I am reassured by that and I hope that means there can be a meeting of minds. I am very happy to spend 0.7%, but the impression has been given that it is indeed the central plank of government policy. I am happy to accept the previous Secretary of State’s clarification. He is right to have added in his response that reaching 0.7% will send a powerful message to other countries, and it is doubly important that we do so given the problems of debt, the loss of tax income and reduction in food supplies that I referred to earlier. All I ask is that reaching 0.7% is done by delivering real outcomes on the ground that are sustainable, drive economic growth and maximise the development impact for each pound spent, which will in turn give the public confidence that their money is being wisely spent.

For that reason, we need to be careful that when we pass money to intermediate agencies, we do so with agreement that money will not go to projects that we would not have agreed to fund ourselves. For example, we are the fifth largest contributor to the World Bank. While our contribution is only around 10% of our total spending on aid, some of that money is going to projects that DfID would not have funded directly itself: there are examples in projects in Iran, China and India. The International Development Secretary promised that there would be a tighter focus on 27 of the poorer countries, and that seems to be right.

The same problem seems to have occurred with the EU, where British aid has been used to support some projects that would not have been supported directly by the UK. I welcome DfID’s intention to go with “what works”, in the words of the previous Secretary of State. Certainly, the bilateral aid review he undertook, resulting in country offices bidding against planned results rather than just for access to funding, will help.

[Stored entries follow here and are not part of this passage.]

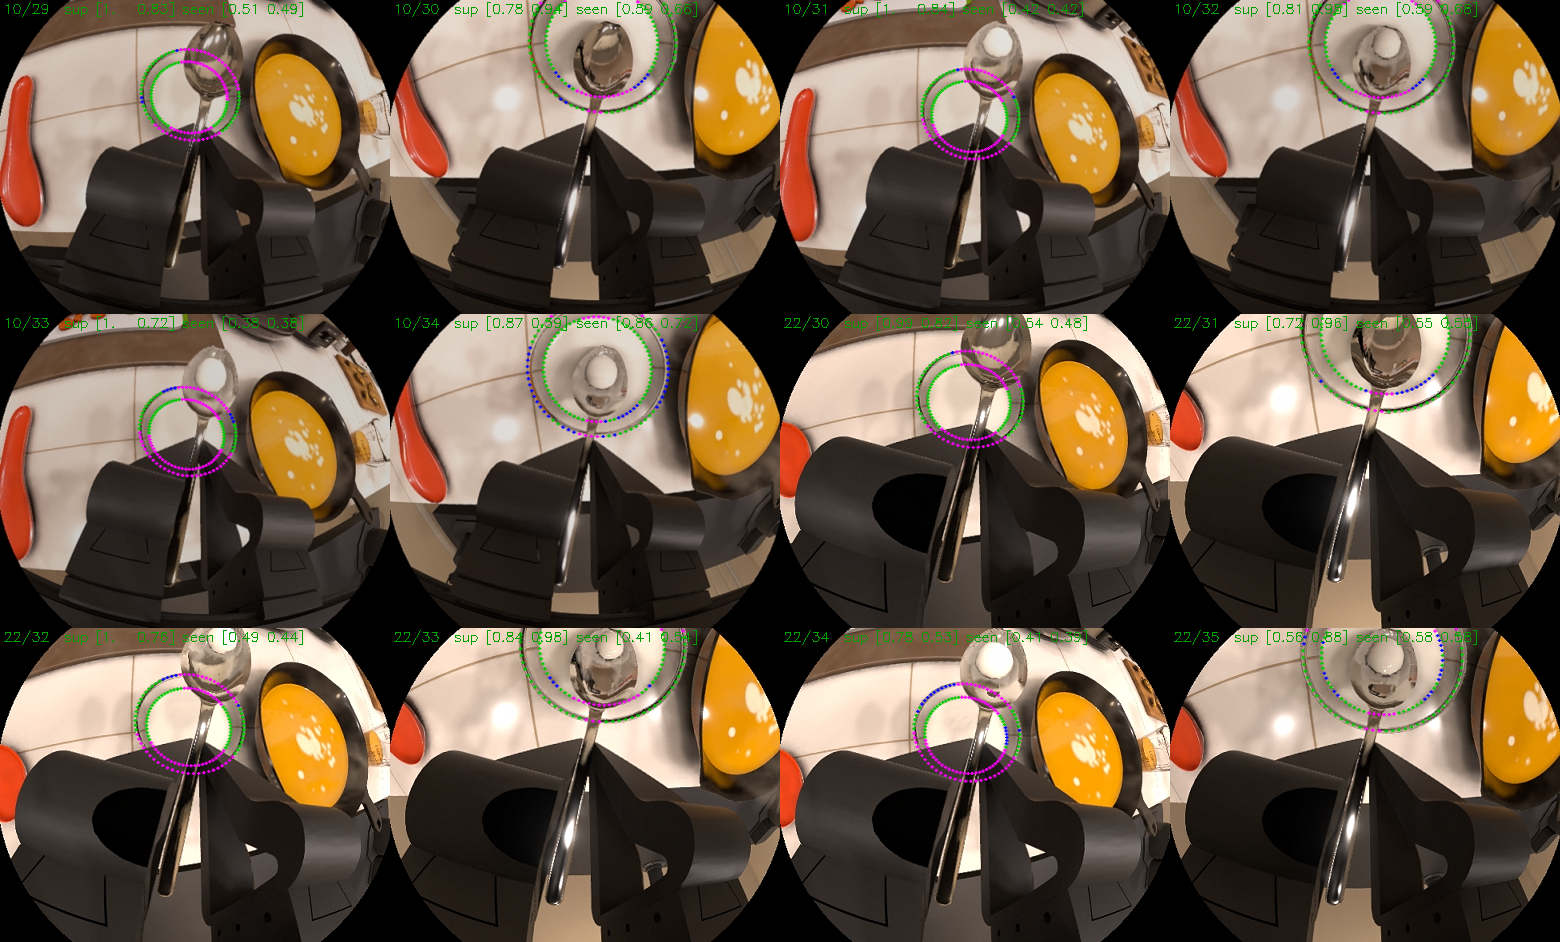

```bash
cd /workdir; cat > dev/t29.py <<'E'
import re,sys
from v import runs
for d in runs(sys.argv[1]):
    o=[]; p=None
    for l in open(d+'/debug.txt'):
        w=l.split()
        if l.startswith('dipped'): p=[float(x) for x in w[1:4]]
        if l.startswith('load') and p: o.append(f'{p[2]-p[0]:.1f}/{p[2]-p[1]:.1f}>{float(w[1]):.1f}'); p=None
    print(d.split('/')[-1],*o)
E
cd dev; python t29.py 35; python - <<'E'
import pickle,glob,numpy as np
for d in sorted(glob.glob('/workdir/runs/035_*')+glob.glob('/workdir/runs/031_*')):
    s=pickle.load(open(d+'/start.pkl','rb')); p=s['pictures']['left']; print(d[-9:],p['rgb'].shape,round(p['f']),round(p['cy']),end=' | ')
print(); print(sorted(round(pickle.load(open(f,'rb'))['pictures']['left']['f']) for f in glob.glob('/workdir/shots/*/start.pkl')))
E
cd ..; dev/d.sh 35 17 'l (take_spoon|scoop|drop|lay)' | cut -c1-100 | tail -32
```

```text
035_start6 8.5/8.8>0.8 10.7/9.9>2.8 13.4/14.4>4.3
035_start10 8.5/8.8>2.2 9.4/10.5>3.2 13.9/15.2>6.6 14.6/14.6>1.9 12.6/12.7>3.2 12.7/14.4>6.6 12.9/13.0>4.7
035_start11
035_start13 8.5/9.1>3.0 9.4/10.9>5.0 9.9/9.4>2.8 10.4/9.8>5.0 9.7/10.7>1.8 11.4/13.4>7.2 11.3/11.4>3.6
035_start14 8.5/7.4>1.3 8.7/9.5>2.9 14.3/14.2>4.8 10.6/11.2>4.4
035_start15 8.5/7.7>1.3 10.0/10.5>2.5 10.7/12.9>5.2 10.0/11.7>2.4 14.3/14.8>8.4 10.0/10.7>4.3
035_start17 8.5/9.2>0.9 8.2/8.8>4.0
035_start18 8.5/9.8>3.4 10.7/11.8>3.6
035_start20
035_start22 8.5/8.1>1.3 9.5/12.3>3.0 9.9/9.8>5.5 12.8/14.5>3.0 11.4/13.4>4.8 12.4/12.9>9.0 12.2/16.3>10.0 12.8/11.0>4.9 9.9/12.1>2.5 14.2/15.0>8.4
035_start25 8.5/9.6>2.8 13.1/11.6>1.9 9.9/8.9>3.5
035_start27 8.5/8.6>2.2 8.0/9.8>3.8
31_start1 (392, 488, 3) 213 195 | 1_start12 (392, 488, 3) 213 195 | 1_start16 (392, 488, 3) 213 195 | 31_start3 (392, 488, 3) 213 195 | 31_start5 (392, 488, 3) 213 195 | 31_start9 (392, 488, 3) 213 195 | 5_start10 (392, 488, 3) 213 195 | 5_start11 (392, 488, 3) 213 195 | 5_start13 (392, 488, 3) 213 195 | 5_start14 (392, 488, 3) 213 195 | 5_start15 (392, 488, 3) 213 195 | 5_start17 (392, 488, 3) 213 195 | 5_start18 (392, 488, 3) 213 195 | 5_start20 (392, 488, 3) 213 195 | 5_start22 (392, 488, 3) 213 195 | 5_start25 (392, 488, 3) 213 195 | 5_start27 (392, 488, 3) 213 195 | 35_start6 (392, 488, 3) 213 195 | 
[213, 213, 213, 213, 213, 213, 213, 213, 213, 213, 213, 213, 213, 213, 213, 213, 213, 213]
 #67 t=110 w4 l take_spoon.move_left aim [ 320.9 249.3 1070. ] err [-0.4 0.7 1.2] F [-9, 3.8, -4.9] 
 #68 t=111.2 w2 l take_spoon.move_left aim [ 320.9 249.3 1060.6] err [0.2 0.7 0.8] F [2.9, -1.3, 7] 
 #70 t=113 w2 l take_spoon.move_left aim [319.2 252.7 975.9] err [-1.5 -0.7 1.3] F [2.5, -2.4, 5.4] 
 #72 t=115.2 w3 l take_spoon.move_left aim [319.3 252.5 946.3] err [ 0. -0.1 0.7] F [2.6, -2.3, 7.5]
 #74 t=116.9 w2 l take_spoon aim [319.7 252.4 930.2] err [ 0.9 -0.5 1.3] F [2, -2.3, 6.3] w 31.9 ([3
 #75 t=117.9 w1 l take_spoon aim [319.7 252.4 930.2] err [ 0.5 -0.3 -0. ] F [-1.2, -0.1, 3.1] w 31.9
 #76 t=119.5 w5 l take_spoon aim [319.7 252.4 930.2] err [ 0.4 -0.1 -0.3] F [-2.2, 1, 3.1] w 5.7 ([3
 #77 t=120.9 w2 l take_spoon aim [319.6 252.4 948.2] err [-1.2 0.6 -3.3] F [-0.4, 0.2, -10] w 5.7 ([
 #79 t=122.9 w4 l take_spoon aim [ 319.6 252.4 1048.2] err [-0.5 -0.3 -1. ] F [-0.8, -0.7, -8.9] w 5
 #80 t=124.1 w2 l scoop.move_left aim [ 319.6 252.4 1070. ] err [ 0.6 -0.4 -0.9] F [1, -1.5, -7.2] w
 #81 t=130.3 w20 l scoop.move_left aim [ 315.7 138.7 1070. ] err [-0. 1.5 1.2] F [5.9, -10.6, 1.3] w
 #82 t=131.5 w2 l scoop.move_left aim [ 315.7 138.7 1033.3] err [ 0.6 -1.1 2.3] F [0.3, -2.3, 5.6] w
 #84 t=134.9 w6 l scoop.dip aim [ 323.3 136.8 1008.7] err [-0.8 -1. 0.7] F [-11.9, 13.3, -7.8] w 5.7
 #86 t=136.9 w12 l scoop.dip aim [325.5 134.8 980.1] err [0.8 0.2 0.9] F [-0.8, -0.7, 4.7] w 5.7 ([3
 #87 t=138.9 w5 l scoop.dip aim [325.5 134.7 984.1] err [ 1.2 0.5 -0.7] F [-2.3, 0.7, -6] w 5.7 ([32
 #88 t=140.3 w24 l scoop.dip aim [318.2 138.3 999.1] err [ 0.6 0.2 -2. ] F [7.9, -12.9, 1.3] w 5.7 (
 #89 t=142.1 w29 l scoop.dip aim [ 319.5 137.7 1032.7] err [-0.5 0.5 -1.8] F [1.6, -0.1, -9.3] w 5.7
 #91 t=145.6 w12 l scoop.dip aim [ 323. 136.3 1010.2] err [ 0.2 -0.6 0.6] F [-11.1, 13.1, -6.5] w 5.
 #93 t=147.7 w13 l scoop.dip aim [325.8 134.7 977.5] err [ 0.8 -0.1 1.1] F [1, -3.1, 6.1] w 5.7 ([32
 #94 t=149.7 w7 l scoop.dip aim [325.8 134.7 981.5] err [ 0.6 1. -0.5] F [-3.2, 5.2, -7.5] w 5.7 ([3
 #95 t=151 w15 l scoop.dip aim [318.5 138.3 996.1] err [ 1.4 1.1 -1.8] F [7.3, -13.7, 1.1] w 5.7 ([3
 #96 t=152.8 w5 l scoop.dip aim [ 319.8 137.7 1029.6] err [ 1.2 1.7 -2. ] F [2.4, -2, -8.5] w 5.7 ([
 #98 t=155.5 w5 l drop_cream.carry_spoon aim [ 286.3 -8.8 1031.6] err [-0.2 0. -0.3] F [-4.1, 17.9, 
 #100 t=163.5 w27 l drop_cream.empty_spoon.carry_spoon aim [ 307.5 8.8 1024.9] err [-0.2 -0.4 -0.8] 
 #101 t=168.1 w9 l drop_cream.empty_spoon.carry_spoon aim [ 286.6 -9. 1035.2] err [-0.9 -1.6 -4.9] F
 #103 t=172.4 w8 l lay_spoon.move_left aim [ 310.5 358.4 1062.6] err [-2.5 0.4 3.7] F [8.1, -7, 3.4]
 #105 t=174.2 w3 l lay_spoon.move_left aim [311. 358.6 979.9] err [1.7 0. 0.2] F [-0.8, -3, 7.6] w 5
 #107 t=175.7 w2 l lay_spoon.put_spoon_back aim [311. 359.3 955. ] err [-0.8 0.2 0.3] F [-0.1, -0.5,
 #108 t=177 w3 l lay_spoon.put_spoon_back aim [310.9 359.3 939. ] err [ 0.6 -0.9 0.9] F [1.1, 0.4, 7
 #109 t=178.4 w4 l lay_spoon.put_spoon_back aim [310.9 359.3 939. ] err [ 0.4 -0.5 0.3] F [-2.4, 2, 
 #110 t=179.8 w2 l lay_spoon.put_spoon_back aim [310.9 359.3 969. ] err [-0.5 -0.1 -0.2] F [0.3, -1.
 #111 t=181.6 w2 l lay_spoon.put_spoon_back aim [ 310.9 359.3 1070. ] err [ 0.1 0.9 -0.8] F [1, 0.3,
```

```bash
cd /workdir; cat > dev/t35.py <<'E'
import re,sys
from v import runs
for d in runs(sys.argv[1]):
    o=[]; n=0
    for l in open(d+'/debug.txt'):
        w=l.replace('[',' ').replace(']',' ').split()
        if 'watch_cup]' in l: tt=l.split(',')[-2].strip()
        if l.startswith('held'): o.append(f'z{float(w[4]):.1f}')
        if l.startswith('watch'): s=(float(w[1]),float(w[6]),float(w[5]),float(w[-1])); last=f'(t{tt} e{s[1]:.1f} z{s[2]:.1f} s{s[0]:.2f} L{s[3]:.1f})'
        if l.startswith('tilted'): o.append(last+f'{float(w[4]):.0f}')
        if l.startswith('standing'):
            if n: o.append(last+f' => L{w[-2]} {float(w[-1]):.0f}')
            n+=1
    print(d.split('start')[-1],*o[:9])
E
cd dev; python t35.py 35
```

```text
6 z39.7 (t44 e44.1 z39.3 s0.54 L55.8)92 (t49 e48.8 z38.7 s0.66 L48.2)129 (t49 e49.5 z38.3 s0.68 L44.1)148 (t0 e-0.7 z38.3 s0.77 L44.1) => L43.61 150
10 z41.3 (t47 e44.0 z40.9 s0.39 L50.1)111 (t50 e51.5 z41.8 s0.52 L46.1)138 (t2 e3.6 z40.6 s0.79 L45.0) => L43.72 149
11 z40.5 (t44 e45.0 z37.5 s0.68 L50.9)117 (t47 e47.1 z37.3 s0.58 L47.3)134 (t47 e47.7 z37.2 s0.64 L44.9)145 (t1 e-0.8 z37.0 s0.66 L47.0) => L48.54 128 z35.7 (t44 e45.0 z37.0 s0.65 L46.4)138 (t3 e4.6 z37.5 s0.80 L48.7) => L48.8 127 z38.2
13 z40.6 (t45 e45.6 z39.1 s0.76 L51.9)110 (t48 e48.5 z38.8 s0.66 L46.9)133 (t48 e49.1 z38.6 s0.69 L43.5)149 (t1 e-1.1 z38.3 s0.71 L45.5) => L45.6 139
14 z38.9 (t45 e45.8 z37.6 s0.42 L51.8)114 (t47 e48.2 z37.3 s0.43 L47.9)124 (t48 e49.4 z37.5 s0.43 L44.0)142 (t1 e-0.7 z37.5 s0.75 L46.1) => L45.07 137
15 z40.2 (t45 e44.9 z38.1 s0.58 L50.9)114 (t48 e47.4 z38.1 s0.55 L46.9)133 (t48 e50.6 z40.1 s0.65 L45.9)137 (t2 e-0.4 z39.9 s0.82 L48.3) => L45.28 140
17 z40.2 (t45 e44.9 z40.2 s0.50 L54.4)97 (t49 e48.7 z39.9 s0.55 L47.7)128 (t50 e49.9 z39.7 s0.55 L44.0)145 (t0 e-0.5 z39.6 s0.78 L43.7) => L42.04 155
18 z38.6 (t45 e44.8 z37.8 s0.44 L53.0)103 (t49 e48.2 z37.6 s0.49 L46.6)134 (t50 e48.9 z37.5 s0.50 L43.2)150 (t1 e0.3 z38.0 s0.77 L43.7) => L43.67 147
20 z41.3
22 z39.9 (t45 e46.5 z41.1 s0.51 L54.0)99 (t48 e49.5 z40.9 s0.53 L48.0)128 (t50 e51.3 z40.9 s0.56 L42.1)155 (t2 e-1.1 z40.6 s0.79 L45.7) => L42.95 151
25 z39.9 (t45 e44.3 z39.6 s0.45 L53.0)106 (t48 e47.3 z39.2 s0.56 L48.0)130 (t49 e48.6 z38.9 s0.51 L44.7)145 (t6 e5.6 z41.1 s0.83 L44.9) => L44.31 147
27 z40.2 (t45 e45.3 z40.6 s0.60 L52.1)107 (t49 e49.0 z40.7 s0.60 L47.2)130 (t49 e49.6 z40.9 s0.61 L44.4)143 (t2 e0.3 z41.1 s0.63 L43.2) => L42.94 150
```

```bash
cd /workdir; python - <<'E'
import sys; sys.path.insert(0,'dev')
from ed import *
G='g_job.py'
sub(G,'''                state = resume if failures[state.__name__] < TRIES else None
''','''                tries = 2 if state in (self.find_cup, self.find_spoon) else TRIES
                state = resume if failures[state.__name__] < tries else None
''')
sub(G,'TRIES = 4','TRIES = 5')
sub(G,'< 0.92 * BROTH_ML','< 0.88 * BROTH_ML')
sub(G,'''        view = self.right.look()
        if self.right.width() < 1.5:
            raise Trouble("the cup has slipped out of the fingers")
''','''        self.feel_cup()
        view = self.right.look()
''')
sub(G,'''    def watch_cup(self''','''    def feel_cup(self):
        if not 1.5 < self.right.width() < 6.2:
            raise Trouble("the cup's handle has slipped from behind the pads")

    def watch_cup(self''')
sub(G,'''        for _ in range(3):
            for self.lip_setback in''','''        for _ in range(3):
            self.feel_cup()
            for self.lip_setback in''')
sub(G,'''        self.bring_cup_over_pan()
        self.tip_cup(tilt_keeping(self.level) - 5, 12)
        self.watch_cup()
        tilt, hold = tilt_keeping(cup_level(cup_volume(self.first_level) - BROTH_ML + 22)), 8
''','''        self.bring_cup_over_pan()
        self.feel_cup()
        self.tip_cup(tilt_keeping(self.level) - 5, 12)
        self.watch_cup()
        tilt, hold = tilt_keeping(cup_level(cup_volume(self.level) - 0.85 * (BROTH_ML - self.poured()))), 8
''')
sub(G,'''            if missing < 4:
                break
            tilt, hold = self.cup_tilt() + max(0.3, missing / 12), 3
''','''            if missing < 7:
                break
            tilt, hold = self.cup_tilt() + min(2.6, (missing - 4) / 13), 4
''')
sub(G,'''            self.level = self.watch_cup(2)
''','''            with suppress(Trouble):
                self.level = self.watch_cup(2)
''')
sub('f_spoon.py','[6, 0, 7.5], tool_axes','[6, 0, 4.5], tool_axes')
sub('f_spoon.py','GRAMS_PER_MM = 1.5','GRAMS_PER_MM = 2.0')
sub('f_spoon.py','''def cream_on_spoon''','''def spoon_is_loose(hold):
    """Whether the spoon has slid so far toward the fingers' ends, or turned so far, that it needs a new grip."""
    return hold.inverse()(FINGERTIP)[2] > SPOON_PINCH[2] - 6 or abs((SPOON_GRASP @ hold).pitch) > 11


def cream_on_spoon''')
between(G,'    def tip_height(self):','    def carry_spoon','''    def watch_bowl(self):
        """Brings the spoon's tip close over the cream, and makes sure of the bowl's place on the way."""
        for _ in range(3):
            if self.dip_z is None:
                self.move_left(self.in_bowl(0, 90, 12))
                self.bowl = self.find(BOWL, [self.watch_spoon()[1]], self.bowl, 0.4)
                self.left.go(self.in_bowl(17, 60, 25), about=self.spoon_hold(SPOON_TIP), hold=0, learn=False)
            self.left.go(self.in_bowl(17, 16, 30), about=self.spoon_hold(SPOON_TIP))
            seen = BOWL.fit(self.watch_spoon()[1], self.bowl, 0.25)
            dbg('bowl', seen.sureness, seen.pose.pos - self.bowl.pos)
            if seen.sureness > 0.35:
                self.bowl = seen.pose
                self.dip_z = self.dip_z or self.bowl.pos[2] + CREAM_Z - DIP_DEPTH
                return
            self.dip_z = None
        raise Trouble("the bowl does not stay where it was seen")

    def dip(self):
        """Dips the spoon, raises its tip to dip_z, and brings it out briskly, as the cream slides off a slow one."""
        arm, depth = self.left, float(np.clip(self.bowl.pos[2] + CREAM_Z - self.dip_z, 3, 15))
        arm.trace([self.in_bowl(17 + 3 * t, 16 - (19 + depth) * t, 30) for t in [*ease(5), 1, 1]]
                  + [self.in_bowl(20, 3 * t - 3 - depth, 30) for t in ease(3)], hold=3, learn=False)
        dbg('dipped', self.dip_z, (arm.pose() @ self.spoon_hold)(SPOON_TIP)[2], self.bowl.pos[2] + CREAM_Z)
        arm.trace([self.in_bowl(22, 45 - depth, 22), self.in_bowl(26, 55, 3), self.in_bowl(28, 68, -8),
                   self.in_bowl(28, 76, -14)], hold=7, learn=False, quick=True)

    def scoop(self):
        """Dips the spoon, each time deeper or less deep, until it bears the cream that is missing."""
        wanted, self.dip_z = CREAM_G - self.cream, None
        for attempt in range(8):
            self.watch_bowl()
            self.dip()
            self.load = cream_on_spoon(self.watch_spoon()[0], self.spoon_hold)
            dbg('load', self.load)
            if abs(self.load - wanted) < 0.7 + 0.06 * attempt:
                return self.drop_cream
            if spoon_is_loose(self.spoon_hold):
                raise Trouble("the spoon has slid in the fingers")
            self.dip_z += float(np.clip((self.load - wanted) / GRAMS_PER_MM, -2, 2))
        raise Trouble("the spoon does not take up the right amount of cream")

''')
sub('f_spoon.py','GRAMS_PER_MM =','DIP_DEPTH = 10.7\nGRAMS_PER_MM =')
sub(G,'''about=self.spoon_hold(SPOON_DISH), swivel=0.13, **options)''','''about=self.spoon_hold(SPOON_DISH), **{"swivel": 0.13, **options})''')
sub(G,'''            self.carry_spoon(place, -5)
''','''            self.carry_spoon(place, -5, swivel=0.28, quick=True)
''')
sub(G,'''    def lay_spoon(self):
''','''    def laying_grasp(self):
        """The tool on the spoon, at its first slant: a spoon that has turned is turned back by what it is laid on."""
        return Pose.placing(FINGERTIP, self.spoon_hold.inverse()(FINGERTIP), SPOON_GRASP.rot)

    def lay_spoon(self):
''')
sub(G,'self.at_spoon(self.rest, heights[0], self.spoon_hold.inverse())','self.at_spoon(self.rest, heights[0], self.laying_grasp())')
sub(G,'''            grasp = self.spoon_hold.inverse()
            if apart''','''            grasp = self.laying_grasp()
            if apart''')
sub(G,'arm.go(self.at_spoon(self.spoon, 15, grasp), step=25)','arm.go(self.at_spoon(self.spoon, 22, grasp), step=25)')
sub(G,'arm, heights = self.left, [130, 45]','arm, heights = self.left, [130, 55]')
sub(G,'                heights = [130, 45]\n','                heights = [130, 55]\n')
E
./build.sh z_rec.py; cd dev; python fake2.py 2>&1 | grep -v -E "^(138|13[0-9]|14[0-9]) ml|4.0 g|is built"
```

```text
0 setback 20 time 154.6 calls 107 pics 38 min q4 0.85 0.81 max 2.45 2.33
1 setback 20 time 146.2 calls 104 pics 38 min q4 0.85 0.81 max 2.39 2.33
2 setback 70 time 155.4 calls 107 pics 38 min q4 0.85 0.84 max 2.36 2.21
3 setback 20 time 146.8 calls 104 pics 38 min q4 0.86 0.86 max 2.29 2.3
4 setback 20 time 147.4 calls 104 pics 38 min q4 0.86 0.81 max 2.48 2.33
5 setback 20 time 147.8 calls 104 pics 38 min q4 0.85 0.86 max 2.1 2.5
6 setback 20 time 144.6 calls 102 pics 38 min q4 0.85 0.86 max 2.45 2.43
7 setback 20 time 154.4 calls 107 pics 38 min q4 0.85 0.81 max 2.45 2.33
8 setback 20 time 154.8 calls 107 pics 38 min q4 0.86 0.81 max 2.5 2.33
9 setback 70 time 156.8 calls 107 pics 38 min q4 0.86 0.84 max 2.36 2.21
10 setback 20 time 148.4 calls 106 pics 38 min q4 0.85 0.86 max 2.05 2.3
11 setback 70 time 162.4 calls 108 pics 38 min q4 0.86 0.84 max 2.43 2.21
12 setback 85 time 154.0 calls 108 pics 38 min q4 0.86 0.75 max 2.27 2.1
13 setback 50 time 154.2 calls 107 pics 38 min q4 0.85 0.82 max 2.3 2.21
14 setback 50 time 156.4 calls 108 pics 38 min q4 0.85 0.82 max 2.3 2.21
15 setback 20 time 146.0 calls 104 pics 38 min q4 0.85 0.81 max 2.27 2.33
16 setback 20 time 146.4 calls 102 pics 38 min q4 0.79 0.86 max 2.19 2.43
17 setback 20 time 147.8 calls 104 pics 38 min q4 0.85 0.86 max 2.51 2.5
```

In education, might this mean longer contracts to allow for vital institution-building and implementation? Might it mean educational consultants working alongside rather than for an overseas ministry? Might projects be clearly part of a bigger picture rather than one-off without proper follow-up? In building civil society, might it mean focusing on outcomes so that large and prolonged aid programmes do not have a corrosive effect on local political and government systems? In health might this mean following the advice of Professor Sachs of Columbia University, which is quoted at paragraph 108 of our report? It says:

“‘I am not keen on programmes that say, “You are a good Government, you get high governance scores from the World Bank, therefore you are going to be a recipient of budget assistance and we trust you”. I trust nobody.’ Handing over money to central government and expecting it to reach the local level is, unless very carefully designed, ‘a hope too far’. Professor Sachs is instead ‘a big fan of well targeted, well defined programmes that can accomplish well designed and specified purposes’, such as delivery of bed nets or vaccines”.

Health projects like that drive growth because people are well.

In the past 20 years, 18 out of 54 countries have moved from being classed as low income to being classed as middle income. Our job is to help many more low-income countries to move from aid to trade and from low income to middle income.

This is not just about 0.7% or any other number; it is about doing what we can and should do to help poor countries to grow their way out of poverty. It also means the Government reassuring everyone that there is indeed capacity in DfID to spend effectively and, in so doing, to build public support for development aid.